Rivalutare il ruolo del ‘nonno’, l’anziano sa dare tranquillità e infondere saggezza Maria Rita Parsi non trascura il ruolo delle figure tradizionali, “che devono essere recuperate -sottolinea – perché la loro esperienza e’ fondamentale per questi ragazzi per essere sereni”. “Il ruolo dei nonni e’ importantissimo -sottolinea -Non solo le nuove generazioni devono incontrarsi con le passate per creare dei progetti -continua -ma gli anziani sanno dare ai giovani tranquillità e infondere saggezza”.

“Malgrado viviamo in una societa’ mediatica, oggi c’e’ una grande difficoltà a comunicare”.

Per lo psicologo Paolo Crepet, “i casi di suicidio sono legati alle storie dei ragazzi che si nascondono dietro il singolo gesto, ma il disagio serpeggia tra i giovani”. “Capita sempre più spesso che i genitori non sappiano che amicizie frequentino i figli, e come passino il tempo fuori di casa”. “Manca il dialogo -sottolinea -un paradosso nella società dei media, ma -precisa -la contraddizione e’ solo apparente perché sono gli stessi mezzi di comunicazione, come internet e televisione, a isolare i ragazzi dalla realtà”.

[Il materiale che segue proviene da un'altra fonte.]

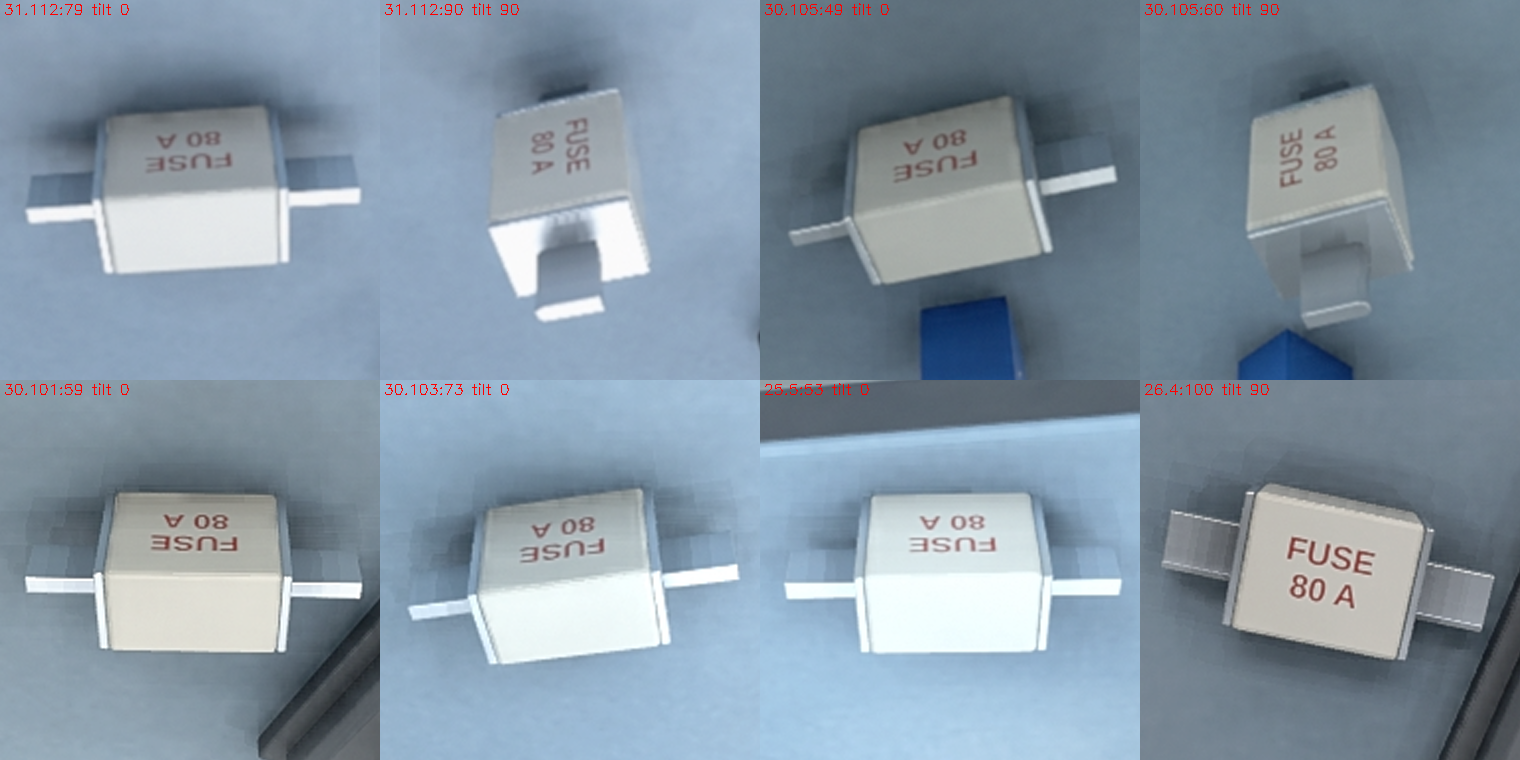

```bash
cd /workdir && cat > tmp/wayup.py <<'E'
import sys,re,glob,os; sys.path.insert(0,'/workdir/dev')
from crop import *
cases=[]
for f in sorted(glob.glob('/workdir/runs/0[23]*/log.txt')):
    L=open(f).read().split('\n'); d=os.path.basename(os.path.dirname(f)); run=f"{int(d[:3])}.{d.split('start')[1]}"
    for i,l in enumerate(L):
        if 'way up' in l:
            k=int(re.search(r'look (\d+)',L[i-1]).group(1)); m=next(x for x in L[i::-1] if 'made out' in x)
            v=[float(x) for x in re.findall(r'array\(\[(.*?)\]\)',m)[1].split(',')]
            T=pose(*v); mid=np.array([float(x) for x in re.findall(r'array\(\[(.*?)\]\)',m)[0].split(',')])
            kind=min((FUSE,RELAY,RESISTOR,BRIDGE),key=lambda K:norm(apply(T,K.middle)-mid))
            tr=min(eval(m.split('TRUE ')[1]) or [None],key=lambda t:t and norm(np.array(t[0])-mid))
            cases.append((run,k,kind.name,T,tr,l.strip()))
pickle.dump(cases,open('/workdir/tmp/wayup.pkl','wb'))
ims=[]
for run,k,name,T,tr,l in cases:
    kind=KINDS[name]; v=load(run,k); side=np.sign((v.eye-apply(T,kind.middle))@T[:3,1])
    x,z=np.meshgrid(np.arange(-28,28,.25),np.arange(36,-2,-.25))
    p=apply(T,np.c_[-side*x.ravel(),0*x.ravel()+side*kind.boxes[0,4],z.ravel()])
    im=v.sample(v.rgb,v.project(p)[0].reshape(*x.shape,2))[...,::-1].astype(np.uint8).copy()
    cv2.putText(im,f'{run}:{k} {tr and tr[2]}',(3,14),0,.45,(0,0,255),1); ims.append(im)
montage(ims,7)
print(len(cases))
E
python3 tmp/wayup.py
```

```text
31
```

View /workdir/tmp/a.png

“Nella fase dell’adolescenza e’ forte il problema dell’identità -continua Crepet-, ognuno di noi verso i 15 o 16 anni si e’ trovato faccia a faccia con questo vuoto, e -spiega -se non c’e’ nessuno a parlarne il ragazzo, se particolarmente fragile, può arrivare a tentativi estremi”.

– Ed i genitori? “Non sono in grado di competere con le figure mediatiche -replica Cicogna -perché i ragazzi prestano maggiore attenzione ai protagonisti del tubo catodico”. “La famiglia, da sola, non ha le armi necessarie per contrastare questo fenomeno e difficilmente può essere davvero accanto ad un ragazzo”.

“Vorrei sottolineare -continua Cicogna -un dato che e’ emerso dalla pubblicazione del rapporto “Telefono azzurro-Eurispes”, ossia quello legato alle attese giovanili, che dicono di volere una famiglia, una proposta legittima, ma che in una società che ormai ha come fulcro i comportamenti mediatici, e’ vana”.

“Il suicidio giovanile e’ diffuso ed e’ spia dell’enorme disagio che soffrono”. Per il presidente di Telefono Azzurro, Ernesto Caffo, “l’aumento di questi momenti autodistruttivi e’ causato, da una parte dall’assenza della famiglia, ridotta in molti casi ad un semplice alloggio -e continua – dall’altra, al fatto che il mondo scolastico non e’ all’altezza di soddisfare i loro bisogni”.

“Problema centrale e’ la solitudine -sottolinea Caffo – in anche segrandi raduni e discoteche, i ragazzi si sentono soli”. “Lanciano messaggi nello spazio, e difficilmente i ragazzi riescono a parlare davvero con una persona, e per questo -conclude -si sentono soli e senza sostegno”.